The market has rarely created a clearer divergence between institutional adoption and price action. Whether that gap closes through price rising to meet the fundamentals or fundamentals deteriorating to match the price is the question every XRP holder is waiting to answer.
FAQ
Why has XRP fallen to $1.10 despite institutional inflows?
Short-term price action is driven by Bitcoin’s decline, leverage liquidations, and correlated selling across crypto markets. The institutional flows through ETFs and treasury companies operate on multi-year horizons. The two are temporarily disconnected, with short-term selling overwhelming the institutional accumulation. Either condition could persist or reverse, and the CLARITY Act vote in mid-June is the most likely catalyst to resolve the disconnect.

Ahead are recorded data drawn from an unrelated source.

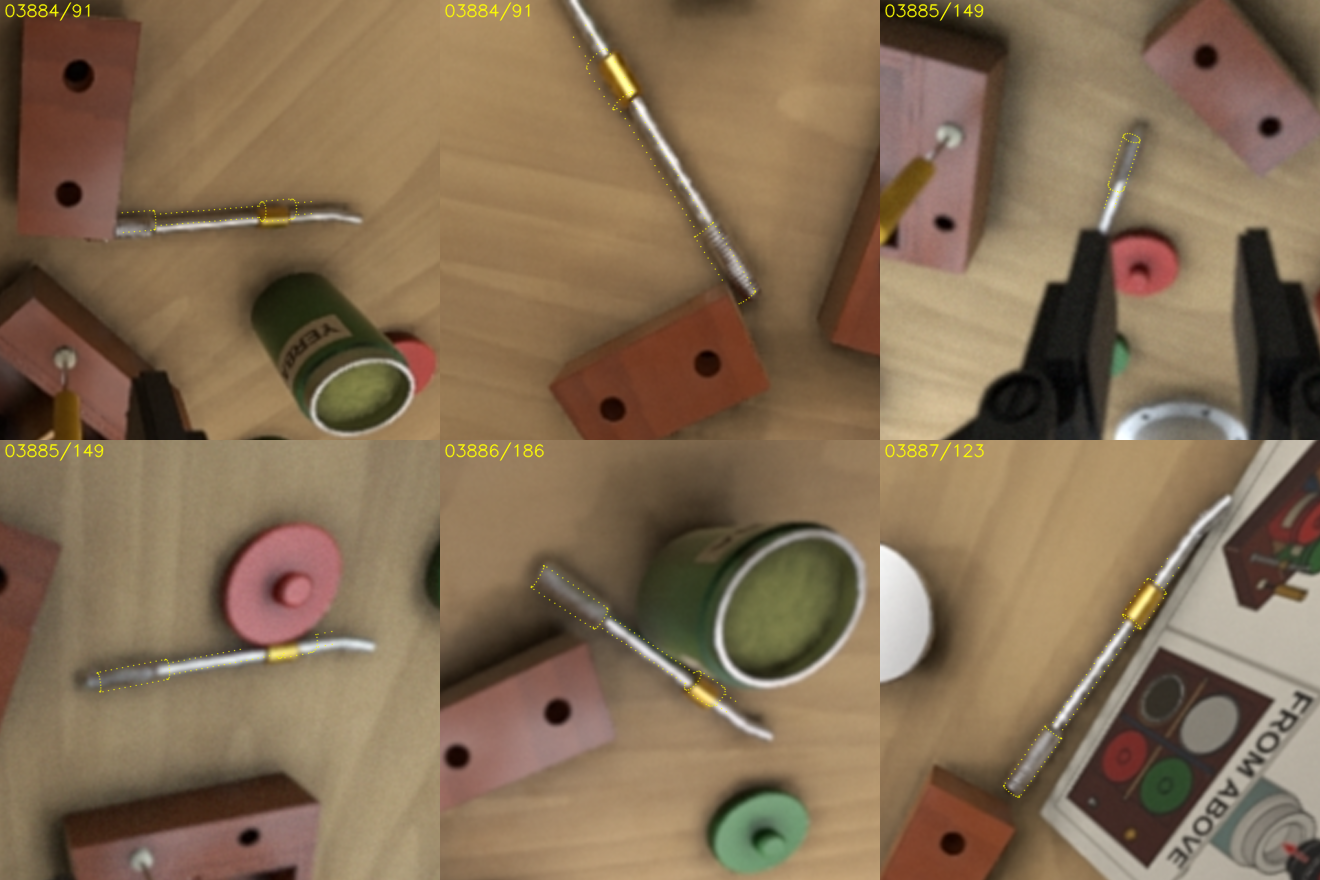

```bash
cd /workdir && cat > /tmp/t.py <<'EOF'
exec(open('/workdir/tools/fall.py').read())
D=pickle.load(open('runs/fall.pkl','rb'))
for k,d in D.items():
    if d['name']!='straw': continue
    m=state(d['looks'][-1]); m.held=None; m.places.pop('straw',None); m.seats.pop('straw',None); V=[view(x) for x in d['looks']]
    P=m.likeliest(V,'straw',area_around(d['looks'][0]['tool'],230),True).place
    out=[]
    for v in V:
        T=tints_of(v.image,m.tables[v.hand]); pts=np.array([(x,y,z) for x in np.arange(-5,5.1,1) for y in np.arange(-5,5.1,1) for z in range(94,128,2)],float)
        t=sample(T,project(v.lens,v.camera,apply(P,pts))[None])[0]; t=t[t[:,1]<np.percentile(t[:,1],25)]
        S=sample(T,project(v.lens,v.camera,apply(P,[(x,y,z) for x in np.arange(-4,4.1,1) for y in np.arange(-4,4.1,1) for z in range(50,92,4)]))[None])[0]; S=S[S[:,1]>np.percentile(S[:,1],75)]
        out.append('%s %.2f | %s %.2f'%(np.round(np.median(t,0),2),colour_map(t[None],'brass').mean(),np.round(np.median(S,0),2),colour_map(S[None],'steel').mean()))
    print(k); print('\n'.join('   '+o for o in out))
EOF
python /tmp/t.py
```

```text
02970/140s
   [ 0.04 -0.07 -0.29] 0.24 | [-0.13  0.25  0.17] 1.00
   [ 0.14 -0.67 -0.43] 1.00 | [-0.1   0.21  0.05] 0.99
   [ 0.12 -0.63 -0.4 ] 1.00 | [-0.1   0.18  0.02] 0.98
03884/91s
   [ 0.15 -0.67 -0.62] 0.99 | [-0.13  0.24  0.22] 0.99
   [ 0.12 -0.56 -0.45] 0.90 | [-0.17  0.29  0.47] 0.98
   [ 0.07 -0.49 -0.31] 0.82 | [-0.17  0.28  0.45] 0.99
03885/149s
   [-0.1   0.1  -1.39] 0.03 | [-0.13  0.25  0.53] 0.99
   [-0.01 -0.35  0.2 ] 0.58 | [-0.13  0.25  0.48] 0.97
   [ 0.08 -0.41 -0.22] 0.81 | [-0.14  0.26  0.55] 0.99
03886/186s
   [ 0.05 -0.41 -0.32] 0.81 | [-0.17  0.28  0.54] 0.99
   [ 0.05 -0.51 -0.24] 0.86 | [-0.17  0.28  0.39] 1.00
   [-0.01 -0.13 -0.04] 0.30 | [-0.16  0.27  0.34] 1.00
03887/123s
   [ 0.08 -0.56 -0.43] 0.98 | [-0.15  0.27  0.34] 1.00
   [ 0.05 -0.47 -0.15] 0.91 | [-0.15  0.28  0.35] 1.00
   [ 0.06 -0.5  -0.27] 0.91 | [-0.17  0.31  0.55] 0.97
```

Could XRP fall below $1.00?
Yes. XRP broke its 200-week simple moving average, opening a path toward $0.95 (the July 2023 level) and potentially $0.80. Short positions outnumber longs 9-to-1, indicating institutional traders are actively betting on further decline. If the CLARITY Act stalls or fails, the bearish scenario becomes more likely.
What would trigger an XRP recovery?
Three conditions need to align: the CLARITY Act passing the Senate (expected vote June 15-18), Bitcoin stabilising rather than continuing lower, and the 9-to-1 short positioning unwinding through forced covering. If all three happen in the same window, XRP could rally significantly to $1.50 or higher. Standard Chartered projects $4 to $8 billion in additional ETF inflows if the bill passes.
Disclaimer: This article is for informational purposes only and does not constitute financial advice. Cryptocurrency investments carry significant risk. Always conduct your own research before making any investment decisions.